The saving grace of this game was the potential that the modern-day plot had. Compared with the rest of the game, the modern-day plot was vastly more riveting. I, as a gamer, was more interested in Desmond’s plight against the all-powerful Abstergo than Altaïr’s journey to bring lost honor back to his name. Desmond was far more relatable as a character. I mean, we’ve all been a little victimized by large corporation at some point, right? Maybe not to the extent that Assassin’s Creed took it, but still . . .

It’s pretty widely accepted the Assassin’s Creed franchise is very unique. There isn’t another game that quite does what Assassin’s Creed is able to do. One of the major things Assassin’s Creed had going for it was that the setting was interesting and functional. The explorable world is well developed and (for the most part) quite functional. In a world where the Middle East isn’t the best place to have a casual family vacation, Assassin’s Creed allows gamers to experience another world and culture within the safety of their houses. This is one of the aspects that drew me towards it to begin with.

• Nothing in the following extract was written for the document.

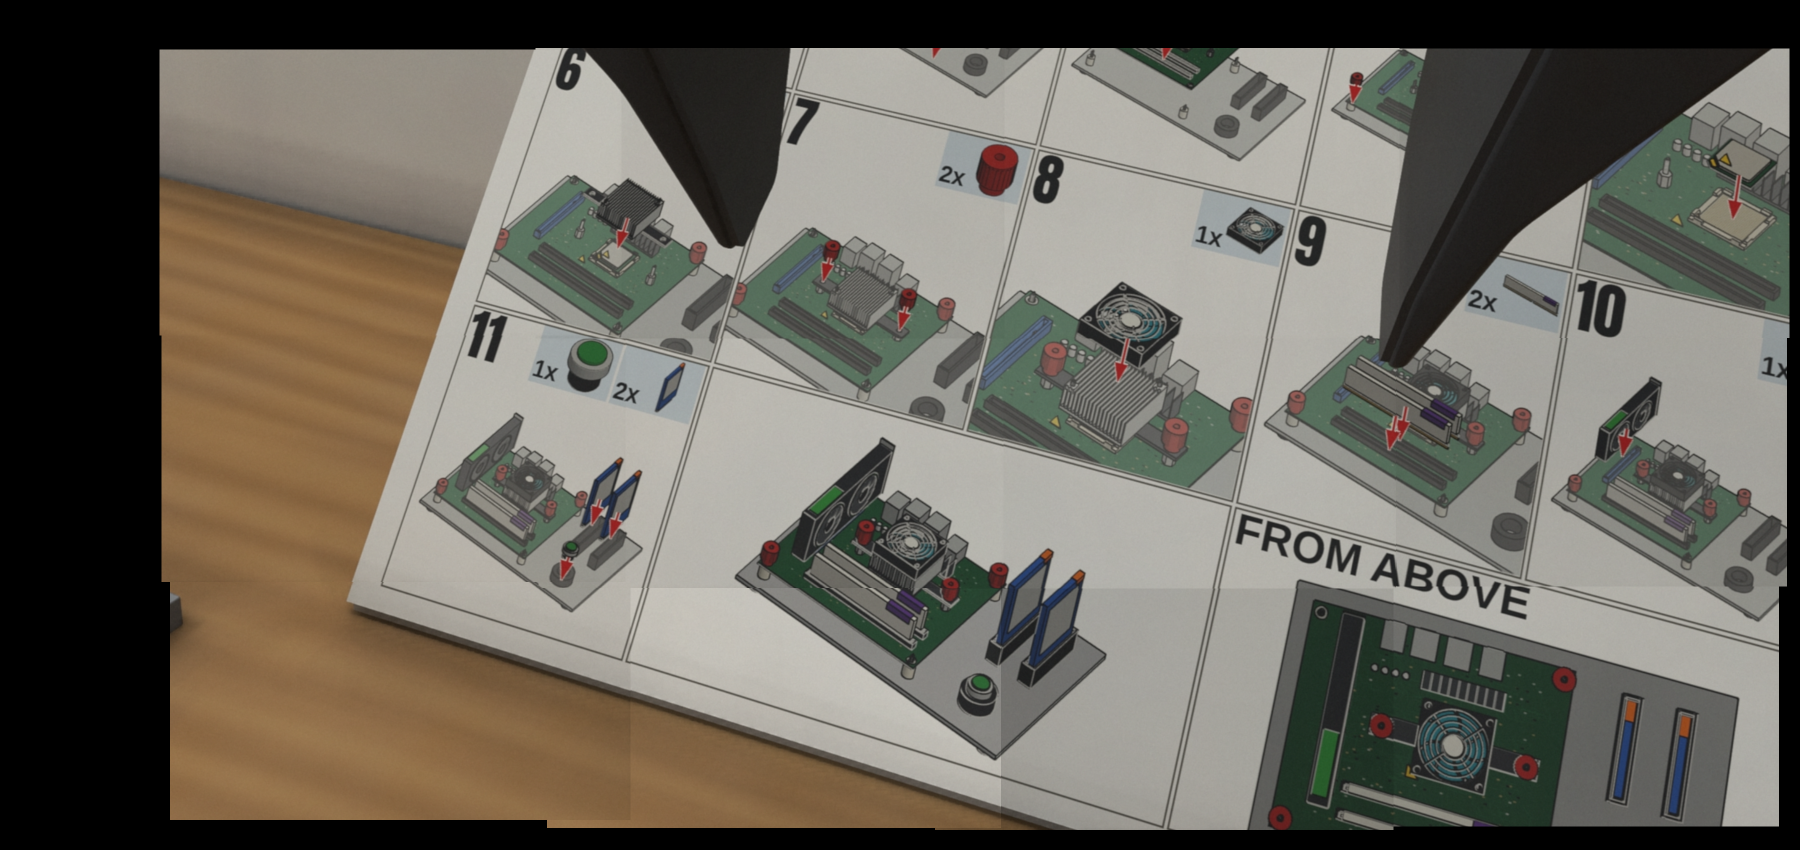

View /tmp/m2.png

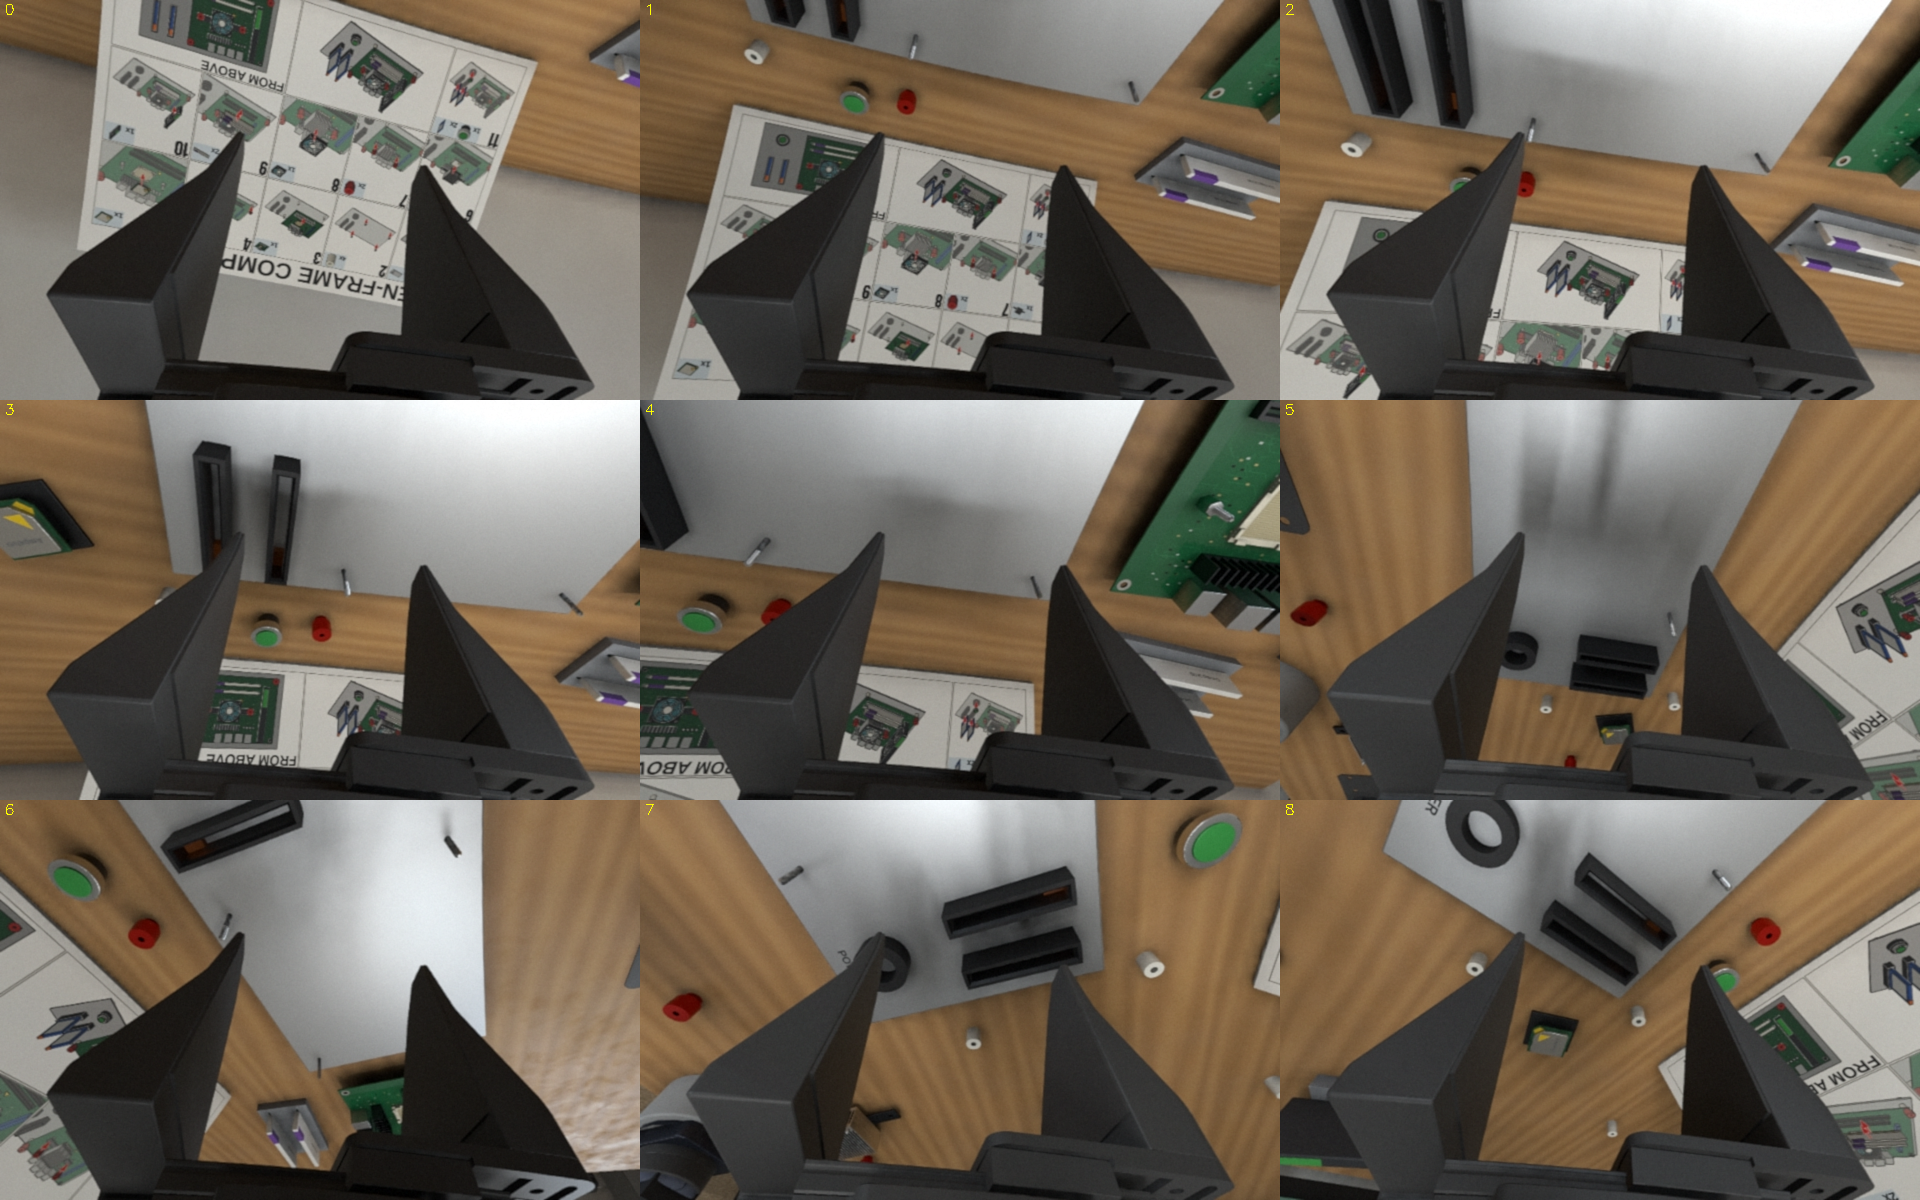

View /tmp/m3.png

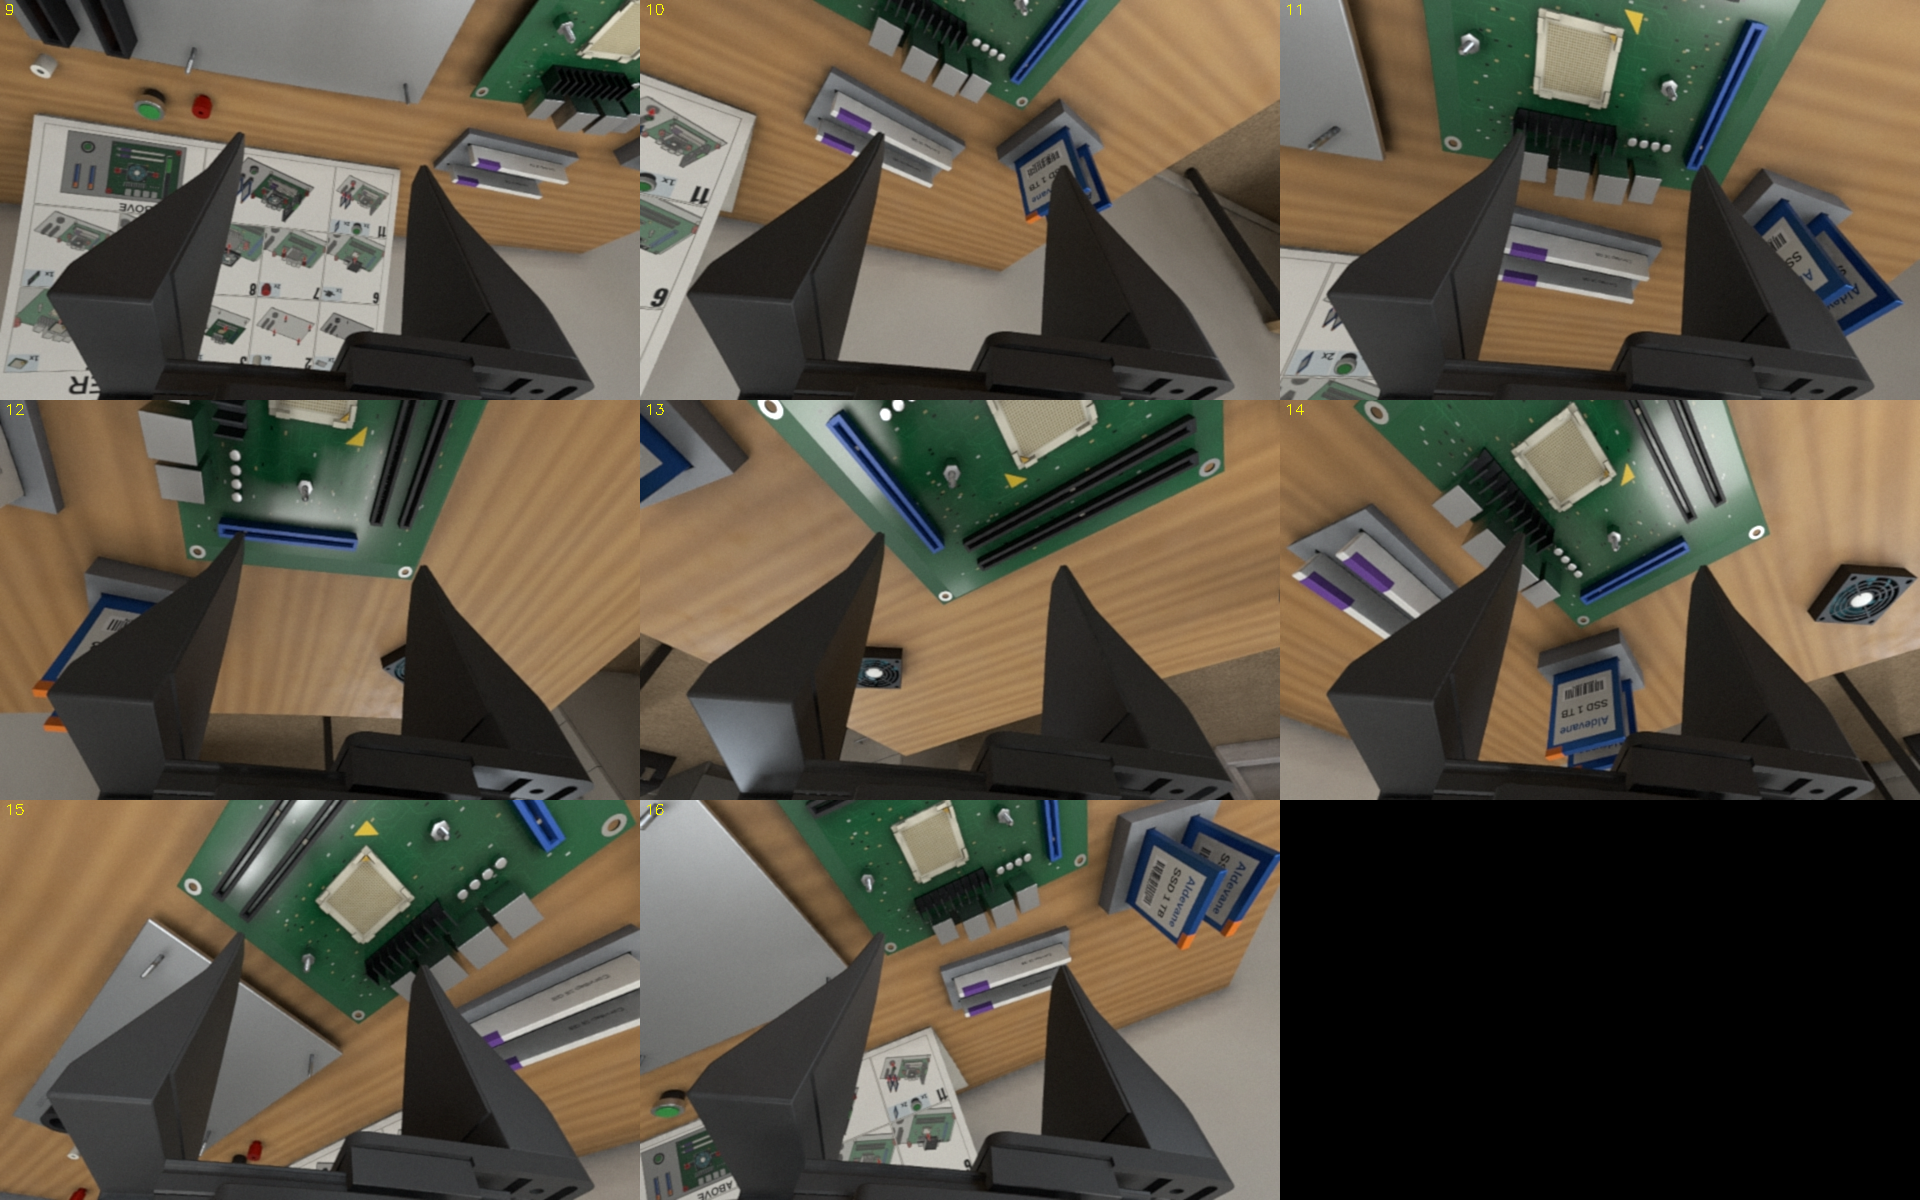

How else can you witness a view like this (legally) but in the virtual world of Assassin's Creed?

How else can you witness a view like this (legally) but in the virtual world of Assassin’s Creed?

While Assassin’s Creed enables one to experience new cultures, a player is also able to experience a loose version of the past. Assassin’s Creed is probably the most successful “historical fiction” video game franchise. History geeks (like myself) have the ability to geek out over represented historical events such as the Third Crusade (although the developers took some liberties with historical events for plot purposes). This historical fiction niche was later honed in with the addition of the Animus Database (not appearing in the first game) which gave historical information about people and places to those who cared enough to read it.

Despite not being a great game, Assassin’s Creed is vastly important to the series as a whole and should not be overlooked because it had a couple of faults. Assassin’s Creed layered the foundation for future games to stand on and is usually referenced at least once in every game (Assassin’s Creed: Revelations was practically a direct sequel of the original). I do have to give kudos to Ubisoft for creating this game and growing upon it with the sequels to make it the well beloved series that it is today.

I cannot, in all honesty, wholeheartedly recommend playing the original Assassin’s Creed. If one were to skip this game and go straight into Assassin’s Creed II, I would recommend watching a “movie” version of the original on YouTube (which includes all cut scenes and crucial bits of missions) or reading a plot summary to prevent confusion in later games. You aren’t missing out on much, I swear.